With only 56 residents and a handful of children, the village runs along ancient rhythms but modernity penetrates even here and the children are enormously excited about the new teacher and how much they are going to learn now that the school will be opening again. Ugyen asks them what they want to be when they grow up and receives some surprising answers – one girl says she wants to be of service to the king, another wants to be a singer, and the lone boy professes that he wants to be a teacher because “teachers touch the future”. Not exactly a deep thinker and somewhat dismissive of his occupation, Ugyen is impressed and chastened by the boy’s answer. Disappointed by the “school’s” primitivism – essentially just an empty stone room, he enlists some of the adult villagers to craft a makeshift blackboard, figuring out how he can replicate chalk with charcoal, and getting a city friend to send some modern equipment such as colourful posters and a new ball for the kids’ improvised basketball court.

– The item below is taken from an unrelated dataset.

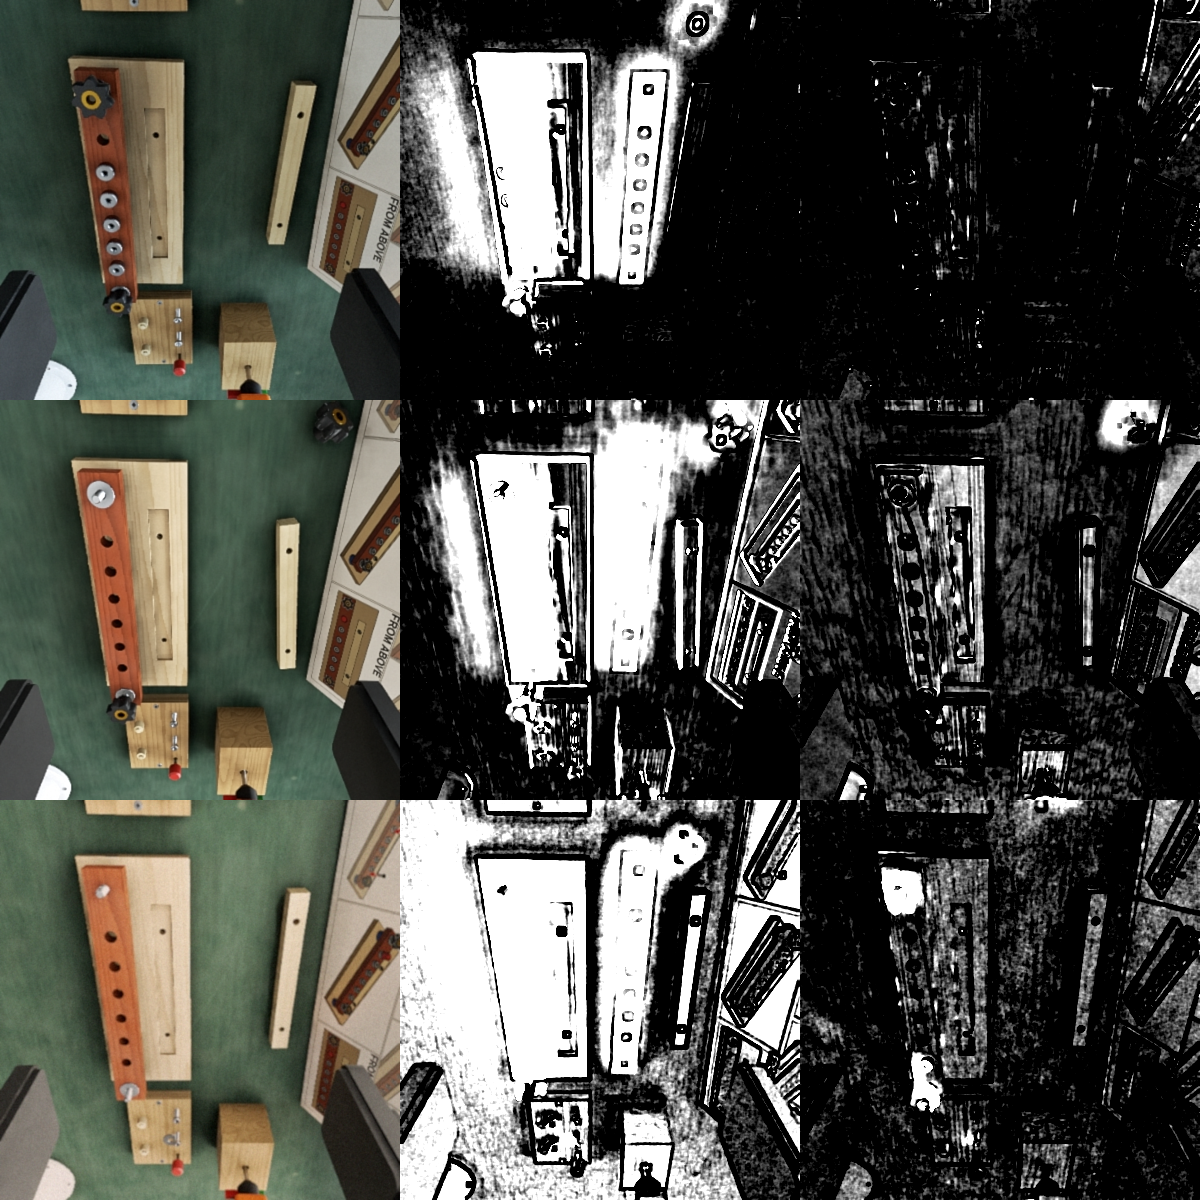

Unable to charge his iPod with the temperamental solar power, Ugyen begins to realise that he is in fact living in the world of song where the yak farmers value the ability to sing above all else. One of the village’s pretty young women, Saldon (Kelden Lhamo Gurung), is particularly famed for her rendition of a sad folksong about a yak farmer who has to say goodbye his beloved yak when it is decided it has to be sacrificed for the village. While learning how to live the traditional life – starting fires with dried yak dung and singing for the joy of it, Ugyen begins to see the advantages of simplicity. Life in the village is hard, but the people are kind and happy with what they have. Ugyen may not quite be able to let go of his Australian dream, even as he scrawls folksong lyrics over his prized leaflet, but takes something of Lunana with him in his new respect for his roots and the soulful contemplation of the mountains.


Lunana: A Yak in the Classroom was screened as part of the 2019 BFI London Film Festival.